Memória e melancolia

A mostra competitiva de ficção do Festival de Brasília apresentou ontem um dos filmes mais esperados da edição deste ano. Avanti Popolo tem sido apreciado em diversos festivais internacionais por sua maneira inovadora e minimalista de se reportar aos tempos da ditadura militar no Brasil. Na verdade, quase nada se fala diretamente de política. Um homem recém-divorciado se hospeda na casa do pai e tenta trazer a luz de volta àquele lugar meio lúgubre e depauperado. A luz vem não só de uma janela que ele procura abrir, mas também da memória que ele quer devolver ao velho através de filmes Super 8 rodados nos anos 1960 e 70 por seu irmão desaparecido há 30 anos.

Que o pai seja vivido por Carlos Reichenbach (sua despedida da frente das câmeras) e o filho pelo pesquisador e professor de cinema André Gatti é o principal – mas não o único – vínculo que Avanti Popolo quer criar entre cinema e política, entre cinema e vida. A presença no elenco do crítico e realizador Eduardo Valente, do “cineasta artesanal” Marcos Bertoni  e de uma cachorra ficcionalmente chamada Baleia acrescenta camadas a esse diálogo, ora bem-humorado, ora quase exasperante . Tudo isso atribui ao filme um valor afetivo importante para quem compartilha o meio cinematográfico, mas a admiração de tantos críticos internacionais indica que o trabalho vai além das referências internas.

O estilo rigoroso do diretor Michael Wahrman (uruguaio que cresceu em Israel e se radicou em São Paulo desde 2004) confere uma personalidade muito própria ao filme, que dentro do panorama do cinema brasileiro parece um objeto melancólico vindo da Rússia ou da Romênia. Além de um longo prólogo filmado no parabrisa de um carro rodando na madrugada e de duas ou três sequências passadas em lugares distintos, o essencial da história é contado através de três composições fixas que se repetem, claustrofóbicas e inalteradas. A “janela” que temos são os filmes Super 8, que não parecem interessar tanto ao velho “Sr. Gatti” (Carlão), mais empenhado em descobrir o paradeiro de sua cachorra Baleia. Nem mesmo ao filho parece interessar tanto o contato com o pai quanto com suas próprias ruminações.

Um sutil processo de substituições se opera.
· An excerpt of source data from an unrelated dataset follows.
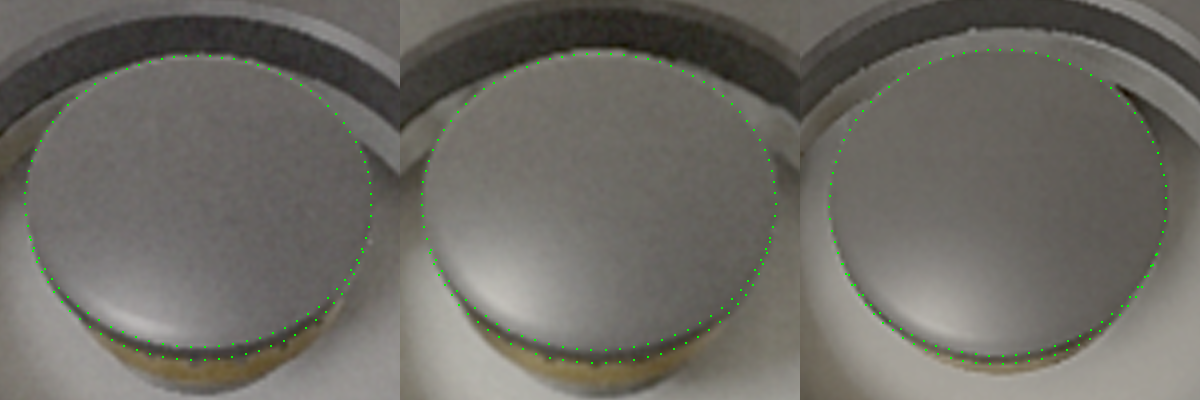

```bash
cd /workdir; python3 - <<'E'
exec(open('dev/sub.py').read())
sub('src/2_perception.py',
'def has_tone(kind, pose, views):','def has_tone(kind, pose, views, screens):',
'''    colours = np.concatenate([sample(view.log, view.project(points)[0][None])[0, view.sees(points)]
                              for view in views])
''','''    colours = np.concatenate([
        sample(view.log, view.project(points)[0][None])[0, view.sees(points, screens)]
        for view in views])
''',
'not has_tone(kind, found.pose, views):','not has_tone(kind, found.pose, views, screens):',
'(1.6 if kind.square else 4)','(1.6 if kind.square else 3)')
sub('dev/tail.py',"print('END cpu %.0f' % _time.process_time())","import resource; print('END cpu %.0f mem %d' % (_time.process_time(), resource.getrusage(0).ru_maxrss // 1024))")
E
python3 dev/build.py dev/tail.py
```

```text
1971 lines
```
O filho desaparecido pela cachorra, a realidade pelos filmes, a lutas que ficaram para trás pelos hinos remanescentes. É difícil separar o que há de humor e de tristeza em Avanti Popolo. Assim como é difícil prever o que esse filme dirá a uma plateia que não se sintonize com suas pachorrentas idiossincrasias.

O curta pernambucano Au Revoir, de Milena Times, também lida com uma substituição. Uma jovem brasileira estudando  na França preocupa-se com a mãe doente no Brasil e descobre numa vizinha solitária um objeto para dedicar seus cuidados. O filme conduz esse fiapo de trama com passos de veludo. A atriz Rita Carelli (filha de Vincent Carelli) faz um belo trabalho de interiorização e demonstra um domínio perfeito do tempo de fala. Um curta sensível e forte, o melhor de ficção que vi até agora.

A animação Faroeste – Um Autêntico Western, de Wesley Rodrigues (Goiás), mescla de forma um tanto atabalhoada ingredientes do bangue-bangue, do imaginário urbano e do filme de samurai para contar uma história de massacre e vingança entre animais. Não me animou muito, mas agradou ao animador Marão, presente aqui em Brasília.